И Клэр надолго замолчала. Психоаналитик подождал немного, лотом спросил:
— Итак, Дениз позвонила Рори?
— Да. Он был удивлен, но и обрадован. Сказал, наконец-то я взялась за ум. Дениз заехала за мной, сказала Рори, что мы вернемся к ужину, и повезла меня к акушеру. Это оказался молодой человек; очень опытный гинеколог, но основной доход имел от абортов. По-прежнему запрещенные во Франции, они там дороги. После операции мне позволили передохнуть пару часов. Затем в пять часов появилась Дениз, чтобы меня забрать. Доктор дал мне болеутоляющее. Когда мы приехали домой, Дениз сказала Рори, что у портнихи мне стало дурно и что мне нужно отлежаться. Рори уже куда-то убегал, и вникать ему было некогда. Я отправилась в постель, где и провалялась целые сутки. Потом поднялась, и жизнь потекла, — снова кривая усмешка, — по-старому.
— И что вы после всего этого чувствовали?
— Облегчение.
— Не испытывали чувства вины?
— Нет. Только не это. Вовсе нет. Я сделала то, что должна была сделать. Все очень просто. Мысль о ребенке была противна мне, и несравненно больше, чем сам аборт. Я понимала это так: хочу избавиться от некой раковой опухоли, чтобы спасти свою жизнь.
— Почему вы сказали мужу об аборте?
— Из мести. Так я решила покарать его! Он представить себе не мог, — снова кривая усмешка, — что какая-либо женщина может по своей воле избавить себя от его ребенка! Это сильнейший удар по его самолюбию. Вот почему я ему об этом сказала. — Кривая усмешка исчезла, лицо снова приняло неживое выражение. — Я знала, что он никогда мне этого не простит.

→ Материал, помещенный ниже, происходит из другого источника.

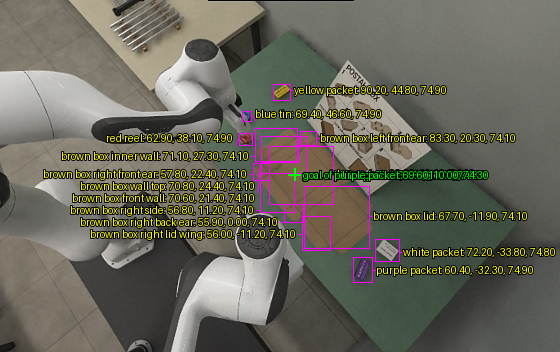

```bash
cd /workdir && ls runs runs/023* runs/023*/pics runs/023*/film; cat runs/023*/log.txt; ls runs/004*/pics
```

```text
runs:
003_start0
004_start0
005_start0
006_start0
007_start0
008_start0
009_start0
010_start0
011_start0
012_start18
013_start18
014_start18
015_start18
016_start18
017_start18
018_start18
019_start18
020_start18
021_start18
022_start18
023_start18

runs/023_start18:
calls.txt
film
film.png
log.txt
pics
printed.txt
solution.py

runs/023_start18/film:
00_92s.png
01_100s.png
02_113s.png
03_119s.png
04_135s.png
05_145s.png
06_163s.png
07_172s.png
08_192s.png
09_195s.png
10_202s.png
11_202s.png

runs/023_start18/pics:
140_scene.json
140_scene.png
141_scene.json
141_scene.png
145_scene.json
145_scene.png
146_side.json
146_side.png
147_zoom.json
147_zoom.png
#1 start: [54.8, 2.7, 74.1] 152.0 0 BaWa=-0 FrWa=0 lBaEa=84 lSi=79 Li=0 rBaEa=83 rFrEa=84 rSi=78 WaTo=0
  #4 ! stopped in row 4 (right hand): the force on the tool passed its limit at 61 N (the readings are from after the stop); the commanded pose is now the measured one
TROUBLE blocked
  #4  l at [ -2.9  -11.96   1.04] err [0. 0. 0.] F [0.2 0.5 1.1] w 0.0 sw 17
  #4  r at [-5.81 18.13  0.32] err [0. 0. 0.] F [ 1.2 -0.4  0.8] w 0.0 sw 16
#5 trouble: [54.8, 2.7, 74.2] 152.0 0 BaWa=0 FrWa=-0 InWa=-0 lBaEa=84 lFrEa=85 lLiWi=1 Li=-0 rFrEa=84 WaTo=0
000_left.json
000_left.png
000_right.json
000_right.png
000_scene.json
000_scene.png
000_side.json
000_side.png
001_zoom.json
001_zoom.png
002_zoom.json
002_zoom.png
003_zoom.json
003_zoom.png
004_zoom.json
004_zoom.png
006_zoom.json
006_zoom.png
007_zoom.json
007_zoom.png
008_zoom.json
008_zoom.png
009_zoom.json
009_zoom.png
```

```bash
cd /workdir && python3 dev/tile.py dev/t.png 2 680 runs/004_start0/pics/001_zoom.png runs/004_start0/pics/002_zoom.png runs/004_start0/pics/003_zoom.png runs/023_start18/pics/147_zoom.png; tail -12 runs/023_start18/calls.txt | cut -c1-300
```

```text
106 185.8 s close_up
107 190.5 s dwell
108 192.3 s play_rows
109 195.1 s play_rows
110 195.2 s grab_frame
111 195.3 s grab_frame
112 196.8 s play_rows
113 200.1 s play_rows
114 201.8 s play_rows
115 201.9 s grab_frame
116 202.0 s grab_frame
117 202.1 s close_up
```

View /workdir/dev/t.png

— Вам не нужно было прощение?
— Только не его прощение! Я больше не хотела иметь ничего общего с этим человеком.
— Как он воспринял, когда вы ему все рассказали?
— Сначала изумленно уставился на меня. Он был глубоко потрясен, это было очевидно. Никак не ожидал, что я могу проявить столько хладнокровия. Думал, что я по-прежнему влюблена в него, что я не посмею избавиться от ребенка — его ребенка! Потом спросил, почему я так поступила.